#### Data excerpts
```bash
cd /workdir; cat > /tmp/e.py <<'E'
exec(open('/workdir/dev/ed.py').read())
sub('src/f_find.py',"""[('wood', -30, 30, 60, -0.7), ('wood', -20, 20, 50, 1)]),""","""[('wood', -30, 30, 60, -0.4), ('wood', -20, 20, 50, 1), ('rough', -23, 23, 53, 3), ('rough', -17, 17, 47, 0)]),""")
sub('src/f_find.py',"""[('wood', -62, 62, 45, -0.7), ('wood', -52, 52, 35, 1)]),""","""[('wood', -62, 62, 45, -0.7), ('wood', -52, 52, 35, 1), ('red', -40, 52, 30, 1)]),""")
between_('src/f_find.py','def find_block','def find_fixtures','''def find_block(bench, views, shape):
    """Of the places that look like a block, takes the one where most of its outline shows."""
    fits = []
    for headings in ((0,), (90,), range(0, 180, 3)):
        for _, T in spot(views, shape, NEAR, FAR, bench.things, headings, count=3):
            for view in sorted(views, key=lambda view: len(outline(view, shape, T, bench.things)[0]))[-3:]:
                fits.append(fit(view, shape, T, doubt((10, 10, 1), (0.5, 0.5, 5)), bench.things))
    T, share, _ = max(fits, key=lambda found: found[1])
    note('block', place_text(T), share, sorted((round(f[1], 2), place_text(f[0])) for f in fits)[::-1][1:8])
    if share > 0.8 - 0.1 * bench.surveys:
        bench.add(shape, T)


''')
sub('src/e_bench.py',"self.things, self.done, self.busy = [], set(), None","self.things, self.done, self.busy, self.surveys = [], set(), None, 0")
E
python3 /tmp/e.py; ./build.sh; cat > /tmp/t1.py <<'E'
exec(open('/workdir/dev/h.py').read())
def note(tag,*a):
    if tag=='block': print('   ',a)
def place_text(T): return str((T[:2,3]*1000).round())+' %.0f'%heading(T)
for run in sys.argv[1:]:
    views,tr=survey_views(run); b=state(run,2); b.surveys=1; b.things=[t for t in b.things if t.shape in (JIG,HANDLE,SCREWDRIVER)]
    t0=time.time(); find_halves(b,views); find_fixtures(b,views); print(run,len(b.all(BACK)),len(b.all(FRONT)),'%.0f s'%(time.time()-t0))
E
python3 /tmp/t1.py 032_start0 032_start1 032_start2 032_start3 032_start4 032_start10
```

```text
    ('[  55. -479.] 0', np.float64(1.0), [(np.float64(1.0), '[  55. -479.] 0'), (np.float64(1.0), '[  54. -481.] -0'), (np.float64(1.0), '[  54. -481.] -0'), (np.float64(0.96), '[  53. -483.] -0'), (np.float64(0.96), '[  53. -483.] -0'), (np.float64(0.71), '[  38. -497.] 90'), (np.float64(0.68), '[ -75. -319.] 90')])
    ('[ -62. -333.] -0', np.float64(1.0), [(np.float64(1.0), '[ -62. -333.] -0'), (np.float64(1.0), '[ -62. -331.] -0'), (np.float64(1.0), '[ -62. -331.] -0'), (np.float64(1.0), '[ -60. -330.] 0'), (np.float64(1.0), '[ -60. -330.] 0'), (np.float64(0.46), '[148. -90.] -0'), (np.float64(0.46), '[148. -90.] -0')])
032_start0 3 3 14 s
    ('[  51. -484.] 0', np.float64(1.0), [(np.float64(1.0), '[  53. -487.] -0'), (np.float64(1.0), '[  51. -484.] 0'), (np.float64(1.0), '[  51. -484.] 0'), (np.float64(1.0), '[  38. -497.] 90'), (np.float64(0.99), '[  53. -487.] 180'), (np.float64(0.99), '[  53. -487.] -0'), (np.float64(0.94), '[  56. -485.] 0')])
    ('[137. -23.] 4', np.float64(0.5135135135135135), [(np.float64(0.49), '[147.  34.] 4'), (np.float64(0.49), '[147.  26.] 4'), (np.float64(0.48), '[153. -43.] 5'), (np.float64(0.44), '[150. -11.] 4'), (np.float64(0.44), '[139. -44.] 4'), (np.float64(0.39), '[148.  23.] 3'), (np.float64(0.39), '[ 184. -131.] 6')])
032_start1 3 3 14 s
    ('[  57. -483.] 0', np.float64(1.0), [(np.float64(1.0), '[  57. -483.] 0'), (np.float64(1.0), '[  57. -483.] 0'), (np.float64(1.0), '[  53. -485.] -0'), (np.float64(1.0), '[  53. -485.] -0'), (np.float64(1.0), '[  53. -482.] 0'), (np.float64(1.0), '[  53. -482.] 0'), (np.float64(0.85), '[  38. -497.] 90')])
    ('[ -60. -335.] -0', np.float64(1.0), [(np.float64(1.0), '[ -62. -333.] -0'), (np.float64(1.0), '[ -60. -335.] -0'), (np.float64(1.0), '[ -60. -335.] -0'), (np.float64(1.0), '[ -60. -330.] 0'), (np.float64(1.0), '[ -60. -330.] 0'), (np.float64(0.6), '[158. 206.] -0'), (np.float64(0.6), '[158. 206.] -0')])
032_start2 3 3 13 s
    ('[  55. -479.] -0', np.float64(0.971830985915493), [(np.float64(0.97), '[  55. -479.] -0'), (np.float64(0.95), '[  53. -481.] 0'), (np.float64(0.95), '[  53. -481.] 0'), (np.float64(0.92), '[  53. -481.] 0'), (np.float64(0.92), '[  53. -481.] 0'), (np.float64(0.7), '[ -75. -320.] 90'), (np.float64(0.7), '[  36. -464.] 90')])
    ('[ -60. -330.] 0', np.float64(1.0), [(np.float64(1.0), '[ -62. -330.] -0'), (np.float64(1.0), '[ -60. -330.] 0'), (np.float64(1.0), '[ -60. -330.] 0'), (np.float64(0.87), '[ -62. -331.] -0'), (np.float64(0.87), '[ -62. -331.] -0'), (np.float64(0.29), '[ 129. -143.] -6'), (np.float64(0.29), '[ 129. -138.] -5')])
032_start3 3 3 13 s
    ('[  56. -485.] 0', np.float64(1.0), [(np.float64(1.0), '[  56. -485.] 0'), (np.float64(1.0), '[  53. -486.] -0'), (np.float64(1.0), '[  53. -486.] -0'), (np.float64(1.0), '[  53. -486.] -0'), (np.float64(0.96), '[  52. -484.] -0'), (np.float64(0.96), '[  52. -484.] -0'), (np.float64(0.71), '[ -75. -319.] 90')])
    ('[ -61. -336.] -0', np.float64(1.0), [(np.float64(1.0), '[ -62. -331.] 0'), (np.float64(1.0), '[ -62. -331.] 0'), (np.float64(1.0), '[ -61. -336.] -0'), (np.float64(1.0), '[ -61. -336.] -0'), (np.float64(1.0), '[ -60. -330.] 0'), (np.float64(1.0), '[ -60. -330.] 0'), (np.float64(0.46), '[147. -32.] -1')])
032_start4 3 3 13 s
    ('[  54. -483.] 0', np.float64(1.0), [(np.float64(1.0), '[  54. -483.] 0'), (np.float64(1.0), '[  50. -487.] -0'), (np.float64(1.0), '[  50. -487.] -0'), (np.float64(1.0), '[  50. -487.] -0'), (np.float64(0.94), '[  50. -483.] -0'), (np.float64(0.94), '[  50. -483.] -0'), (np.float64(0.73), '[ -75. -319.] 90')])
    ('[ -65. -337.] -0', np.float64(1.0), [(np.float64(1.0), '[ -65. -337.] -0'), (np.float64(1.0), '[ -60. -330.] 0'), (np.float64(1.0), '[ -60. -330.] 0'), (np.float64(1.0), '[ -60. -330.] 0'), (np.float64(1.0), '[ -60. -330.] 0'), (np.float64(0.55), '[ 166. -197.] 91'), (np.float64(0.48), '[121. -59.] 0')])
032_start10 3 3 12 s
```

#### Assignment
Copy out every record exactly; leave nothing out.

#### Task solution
```bash
cd /workdir; cat > /tmp/e.py <<'E'
exec(open('/workdir/dev/ed.py').read())
sub('src/f_find.py',"""[('wood', -30, 30, 60, -0.7), ('wood', -20, 20, 50, 1)]),""","""[('wood', -30, 30, 60, -0.4), ('wood', -20, 20, 50, 1), ('rough', -23, 23, 53, 3), ('rough', -17, 17, 47, 0)]),""")
sub('src/f_find.py',"""[('wood', -62, 62, 45, -0.7), ('wood', -52, 52, 35, 1)]),""","""[('wood', -62, 62, 45, -0.7), ('wood', -52, 52, 35, 1), ('red', -40, 52, 30, 1)]),""")
between_('src/f_find.py','def find_block','def find_fixtures','''def find_block(bench, views, shape):
    """Of the places that look like a block, takes the one where most of its outline shows."""
    fits = []
    for headings in ((0,), (90,), range(0, 180, 3)):
        for _, T in spot(views, shape, NEAR, FAR, bench.things, headings, count=3):
            for view in sorted(views, key=lambda view: len(outline(view, shape, T, bench.things)[0]))[-3:]:
                fits.append(fit(view, shape, T, doubt((10, 10, 1), (0.5, 0.5, 5)), bench.things))
    T, share, _ = max(fits, key=lambda found: found[1])
    note('block', place_text(T), share, sorted((round(f[1], 2), place_text(f[0])) for f in fits)[::-1][1:8])
    if share > 0.8 - 0.1 * bench.surveys:
        bench.add(shape, T)


''')
sub('src/e_bench.py',"self.things, self.done, self.busy = [], set(), None","self.things, self.done, self.busy, self.surveys = [], set(), None, 0")
E
python3 /tmp/e.py; ./build.sh; cat > /tmp/t1.py <<'E'
exec(open('/workdir/dev/h.py').read())
def note(tag,*a):
    if tag=='block': print('   ',a)
def place_text(T): return str((T[:2,3]*1000).round())+' %.0f'%heading(T)
for run in sys.argv[1:]:
    views,tr=survey_views(run); b=state(run,2); b.surveys=1; b.things=[t for t in b.things if t.shape in (JIG,HANDLE,SCREWDRIVER)]
    t0=time.time(); find_halves(b,views); find_fixtures(b,views); print(run,len(b.all(BACK)),len(b.all(FRONT)),'%.0f s'%(time.time()-t0))
E
python3 /tmp/t1.py 032_start0 032_start1 032_start2 032_start3 032_start4 032_start10
```

```text
    ('[  55. -479.] 0', np.float64(1.0), [(np.float64(1.0), '[  55. -479.] 0'), (np.float64(1.0), '[  54. -481.] -0'), (np.float64(1.0), '[  54. -481.] -0'), (np.float64(0.96), '[  53. -483.] -0'), (np.float64(0.96), '[  53. -483.] -0'), (np.float64(0.71), '[  38. -497.] 90'), (np.float64(0.68), '[ -75. -319.] 90')])
    ('[ -62. -333.] -0', np.float64(1.0), [(np.float64(1.0), '[ -62. -333.] -0'), (np.float64(1.0), '[ -62. -331.] -0'), (np.float64(1.0), '[ -62. -331.] -0'), (np.float64(1.0), '[ -60. -330.] 0'), (np.float64(1.0), '[ -60. -330.] 0'), (np.float64(0.46), '[148. -90.] -0'), (np.float64(0.46), '[148. -90.] -0')])
032_start0 3 3 14 s
    ('[  51. -484.] 0', np.float64(1.0), [(np.float64(1.0), '[  53. -487.] -0'), (np.float64(1.0), '[  51. -484.] 0'), (np.float64(1.0), '[  51. -484.] 0'), (np.float64(1.0), '[  38. -497.] 90'), (np.float64(0.99), '[  53. -487.] 180'), (np.float64(0.99), '[  53. -487.] -0'), (np.float64(0.94), '[  56. -485.] 0')])
    ('[137. -23.] 4', np.float64(0.5135135135135135), [(np.float64(0.49), '[147.  34.] 4'), (np.float64(0.49), '[147.  26.] 4'), (np.float64(0.48), '[153. -43.] 5'), (np.float64(0.44), '[150. -11.] 4'), (np.float64(0.44), '[139. -44.] 4'), (np.float64(0.39), '[148.  23.] 3'), (np.float64(0.39), '[ 184. -131.] 6')])
032_start1 3 3 14 s
    ('[  57. -483.] 0', np.float64(1.0), [(np.float64(1.0), '[  57. -483.] 0'), (np.float64(1.0), '[  57. -483.] 0'), (np.float64(1.0), '[  53. -485.] -0'), (np.float64(1.0), '[  53. -485.] -0'), (np.float64(1.0), '[  53. -482.] 0'), (np.float64(1.0), '[  53. -482.] 0'), (np.float64(0.85), '[  38. -497.] 90')])
    ('[ -60. -335.] -0', np.float64(1.0), [(np.float64(1.0), '[ -62. -333.] -0'), (np.float64(1.0), '[ -60. -335.] -0'), (np.float64(1.0), '[ -60. -335.] -0'), (np.float64(1.0), '[ -60. -330.] 0'), (np.float64(1.0), '[ -60. -330.] 0'), (np.float64(0.6), '[158. 206.] -0'), (np.float64(0.6), '[158. 206.] -0')])
032_start2 3 3 13 s
    ('[  55. -479.] -0', np.float64(0.971830985915493), [(np.float64(0.97), '[  55. -479.] -0'), (np.float64(0.95), '[  53. -481.] 0'), (np.float64(0.95), '[  53. -481.] 0'), (np.float64(0.92), '[  53. -481.] 0'), (np.float64(0.92), '[  53. -481.] 0'), (np.float64(0.7), '[ -75. -320.] 90'), (np.float64(0.7), '[  36. -464.] 90')])
    ('[ -60. -330.] 0', np.float64(1.0), [(np.float64(1.0), '[ -62. -330.] -0'), (np.float64(1.0), '[ -60. -330.] 0'), (np.float64(1.0), '[ -60. -330.] 0'), (np.float64(0.87), '[ -62. -331.] -0'), (np.float64(0.87), '[ -62. -331.] -0'), (np.float64(0.29), '[ 129. -143.] -6'), (np.float64(0.29), '[ 129. -138.] -5')])
032_start3 3 3 13 s
    ('[  56. -485.] 0', np.float64(1.0), [(np.float64(1.0), '[  56. -485.] 0'), (np.float64(1.0), '[  53. -486.] -0'), (np.float64(1.0), '[  53. -486.] -0'), (np.float64(1.0), '[  53. -486.] -0'), (np.float64(0.96), '[  52. -484.] -0'), (np.float64(0.96), '[  52. -484.] -0'), (np.float64(0.71), '[ -75. -319.] 90')])
    ('[ -61. -336.] -0', np.float64(1.0), [(np.float64(1.0), '[ -62. -331.] 0'), (np.float64(1.0), '[ -62. -331.] 0'), (np.float64(1.0), '[ -61. -336.] -0'), (np.float64(1.0), '[ -61. -336.] -0'), (np.float64(1.0), '[ -60. -330.] 0'), (np.float64(1.0), '[ -60. -330.] 0'), (np.float64(0.46), '[147. -32.] -1')])
032_start4 3 3 13 s
    ('[  54. -483.] 0', np.float64(1.0), [(np.float64(1.0), '[  54. -483.] 0'), (np.float64(1.0), '[  50. -487.] -0'), (np.float64(1.0), '[  50. -487.] -0'), (np.float64(1.0), '[  50. -487.] -0'), (np.float64(0.94), '[  50. -483.] -0'), (np.float64(0.94), '[  50. -483.] -0'), (np.float64(0.73), '[ -75. -319.] 90')])
    ('[ -65. -337.] -0', np.float64(1.0), [(np.float64(1.0), '[ -65. -337.] -0'), (np.float64(1.0), '[ -60. -330.] 0'), (np.float64(1.0), '[ -60. -330.] 0'), (np.float64(1.0), '[ -60. -330.] 0'), (np.float64(1.0), '[ -60. -330.] 0'), (np.float64(0.55), '[ 166. -197.] 91'), (np.float64(0.48), '[121. -59.] 0')])
032_start10 3 3 12 s
```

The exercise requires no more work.